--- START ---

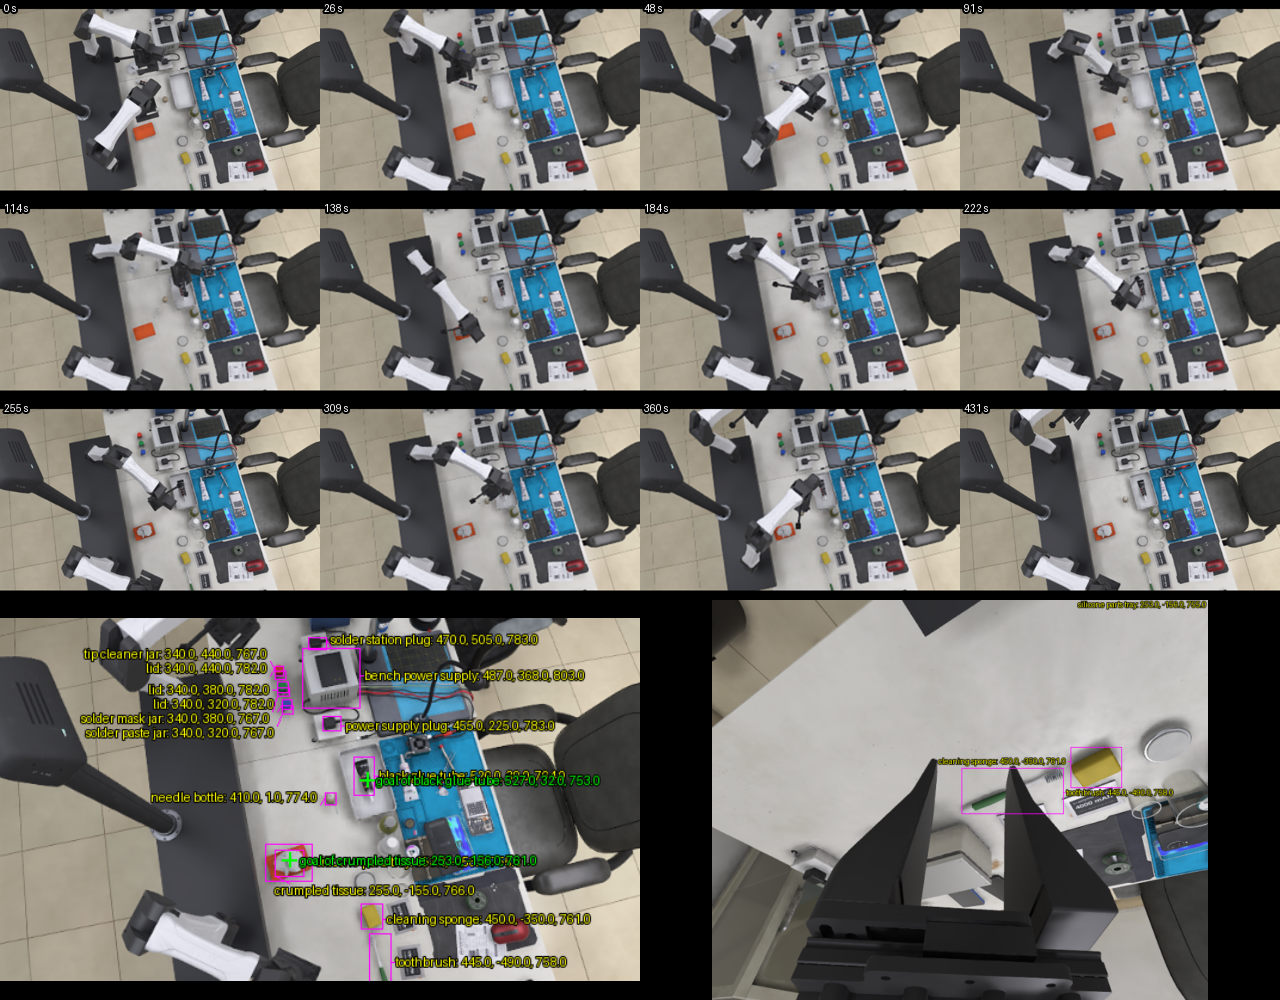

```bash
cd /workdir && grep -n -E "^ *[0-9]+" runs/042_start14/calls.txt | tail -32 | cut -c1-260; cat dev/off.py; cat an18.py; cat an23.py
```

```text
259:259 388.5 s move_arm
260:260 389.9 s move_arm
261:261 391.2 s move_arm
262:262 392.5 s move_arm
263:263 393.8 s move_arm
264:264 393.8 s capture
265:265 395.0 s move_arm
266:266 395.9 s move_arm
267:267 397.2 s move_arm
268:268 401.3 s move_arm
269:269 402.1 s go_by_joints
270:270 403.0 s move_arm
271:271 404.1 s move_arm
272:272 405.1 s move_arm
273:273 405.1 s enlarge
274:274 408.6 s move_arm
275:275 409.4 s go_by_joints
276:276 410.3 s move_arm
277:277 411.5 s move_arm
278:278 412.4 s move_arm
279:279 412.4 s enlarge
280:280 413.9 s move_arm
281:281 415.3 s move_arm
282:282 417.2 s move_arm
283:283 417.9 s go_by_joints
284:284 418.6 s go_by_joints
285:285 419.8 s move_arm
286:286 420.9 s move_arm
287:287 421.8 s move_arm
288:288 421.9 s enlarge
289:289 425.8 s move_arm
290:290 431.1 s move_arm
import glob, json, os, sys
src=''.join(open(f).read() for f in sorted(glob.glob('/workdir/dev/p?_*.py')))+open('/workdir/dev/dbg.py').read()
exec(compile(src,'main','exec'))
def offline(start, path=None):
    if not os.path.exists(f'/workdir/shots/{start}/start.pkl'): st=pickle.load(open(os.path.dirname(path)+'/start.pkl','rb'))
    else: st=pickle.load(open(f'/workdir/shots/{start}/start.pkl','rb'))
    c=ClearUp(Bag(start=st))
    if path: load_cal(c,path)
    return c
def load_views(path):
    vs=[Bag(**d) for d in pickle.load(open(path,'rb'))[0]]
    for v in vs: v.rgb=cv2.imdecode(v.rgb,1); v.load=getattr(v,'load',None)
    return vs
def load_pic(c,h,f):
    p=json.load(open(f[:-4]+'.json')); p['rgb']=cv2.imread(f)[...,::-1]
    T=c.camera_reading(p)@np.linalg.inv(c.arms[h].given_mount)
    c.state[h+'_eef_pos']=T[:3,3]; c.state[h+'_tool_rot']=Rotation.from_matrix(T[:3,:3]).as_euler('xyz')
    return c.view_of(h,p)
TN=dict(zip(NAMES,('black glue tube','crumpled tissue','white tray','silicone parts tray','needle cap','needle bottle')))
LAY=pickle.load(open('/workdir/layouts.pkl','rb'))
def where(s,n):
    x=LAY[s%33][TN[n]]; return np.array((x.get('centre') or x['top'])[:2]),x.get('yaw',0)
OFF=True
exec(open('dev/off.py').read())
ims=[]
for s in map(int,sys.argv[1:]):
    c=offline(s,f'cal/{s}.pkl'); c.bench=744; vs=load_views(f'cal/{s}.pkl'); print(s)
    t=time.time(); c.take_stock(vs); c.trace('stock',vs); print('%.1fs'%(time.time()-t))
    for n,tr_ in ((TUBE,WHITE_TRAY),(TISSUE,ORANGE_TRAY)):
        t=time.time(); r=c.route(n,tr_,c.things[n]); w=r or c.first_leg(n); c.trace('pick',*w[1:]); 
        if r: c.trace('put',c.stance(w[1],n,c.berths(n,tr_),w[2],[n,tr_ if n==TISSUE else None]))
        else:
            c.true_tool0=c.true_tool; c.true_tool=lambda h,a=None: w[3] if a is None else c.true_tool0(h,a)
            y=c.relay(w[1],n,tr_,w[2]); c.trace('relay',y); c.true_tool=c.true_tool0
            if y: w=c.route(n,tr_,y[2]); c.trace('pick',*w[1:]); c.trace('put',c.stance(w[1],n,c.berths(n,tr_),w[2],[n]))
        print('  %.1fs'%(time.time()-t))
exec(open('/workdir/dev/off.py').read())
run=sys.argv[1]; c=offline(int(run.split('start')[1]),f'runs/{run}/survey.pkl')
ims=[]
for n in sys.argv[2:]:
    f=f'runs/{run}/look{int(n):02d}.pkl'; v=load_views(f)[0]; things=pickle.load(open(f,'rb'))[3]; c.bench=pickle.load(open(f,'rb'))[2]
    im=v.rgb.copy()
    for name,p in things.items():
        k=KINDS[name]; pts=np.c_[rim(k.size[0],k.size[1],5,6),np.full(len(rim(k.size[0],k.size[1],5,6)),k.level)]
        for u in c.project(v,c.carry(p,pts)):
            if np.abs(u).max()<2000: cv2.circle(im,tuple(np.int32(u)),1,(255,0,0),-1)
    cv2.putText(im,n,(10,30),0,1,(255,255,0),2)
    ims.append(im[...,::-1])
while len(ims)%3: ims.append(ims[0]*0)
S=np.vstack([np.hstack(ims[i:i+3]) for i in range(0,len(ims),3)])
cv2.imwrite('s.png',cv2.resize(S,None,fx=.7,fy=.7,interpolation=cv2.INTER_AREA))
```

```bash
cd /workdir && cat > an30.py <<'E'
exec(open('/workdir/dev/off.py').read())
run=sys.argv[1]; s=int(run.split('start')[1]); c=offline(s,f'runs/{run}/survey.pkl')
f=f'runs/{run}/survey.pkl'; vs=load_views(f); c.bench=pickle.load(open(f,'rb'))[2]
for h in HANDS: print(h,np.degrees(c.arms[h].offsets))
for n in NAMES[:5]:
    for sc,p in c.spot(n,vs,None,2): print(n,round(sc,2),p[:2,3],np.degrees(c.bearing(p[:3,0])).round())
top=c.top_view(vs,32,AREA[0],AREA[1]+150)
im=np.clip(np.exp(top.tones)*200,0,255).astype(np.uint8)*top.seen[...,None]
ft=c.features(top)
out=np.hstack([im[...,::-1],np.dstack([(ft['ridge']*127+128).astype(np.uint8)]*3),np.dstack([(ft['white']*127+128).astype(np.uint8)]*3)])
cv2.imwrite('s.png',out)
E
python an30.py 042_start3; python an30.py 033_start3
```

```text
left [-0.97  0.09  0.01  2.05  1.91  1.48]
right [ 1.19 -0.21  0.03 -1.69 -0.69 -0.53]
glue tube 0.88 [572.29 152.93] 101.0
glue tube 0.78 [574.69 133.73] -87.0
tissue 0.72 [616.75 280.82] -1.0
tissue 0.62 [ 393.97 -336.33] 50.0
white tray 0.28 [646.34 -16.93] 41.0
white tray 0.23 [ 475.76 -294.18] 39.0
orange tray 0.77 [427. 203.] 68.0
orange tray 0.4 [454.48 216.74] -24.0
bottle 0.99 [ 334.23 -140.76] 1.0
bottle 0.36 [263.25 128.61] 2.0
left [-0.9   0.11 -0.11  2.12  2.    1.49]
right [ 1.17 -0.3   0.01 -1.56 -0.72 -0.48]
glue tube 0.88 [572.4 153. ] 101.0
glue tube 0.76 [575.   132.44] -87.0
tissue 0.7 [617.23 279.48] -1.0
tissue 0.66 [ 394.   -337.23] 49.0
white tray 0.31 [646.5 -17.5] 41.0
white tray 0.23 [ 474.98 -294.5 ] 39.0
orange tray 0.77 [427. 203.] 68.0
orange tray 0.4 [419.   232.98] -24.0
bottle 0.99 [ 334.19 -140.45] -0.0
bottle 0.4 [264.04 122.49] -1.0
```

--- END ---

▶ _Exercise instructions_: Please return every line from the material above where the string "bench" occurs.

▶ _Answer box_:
    c=offline(s,f'cal/{s}.pkl'); c.bench=744; vs=load_views(f'cal/{s}.pkl'); print(s)
    f=f'runs/{run}/look{int(n):02d}.pkl'; v=load_views(f)[0]; things=pickle.load(open(f,'rb'))[3]; c.bench=pickle.load(open(f,'rb'))[2]
f=f'runs/{run}/survey.pkl'; vs=load_views(f); c.bench=pickle.load(open(f,'rb'))[2]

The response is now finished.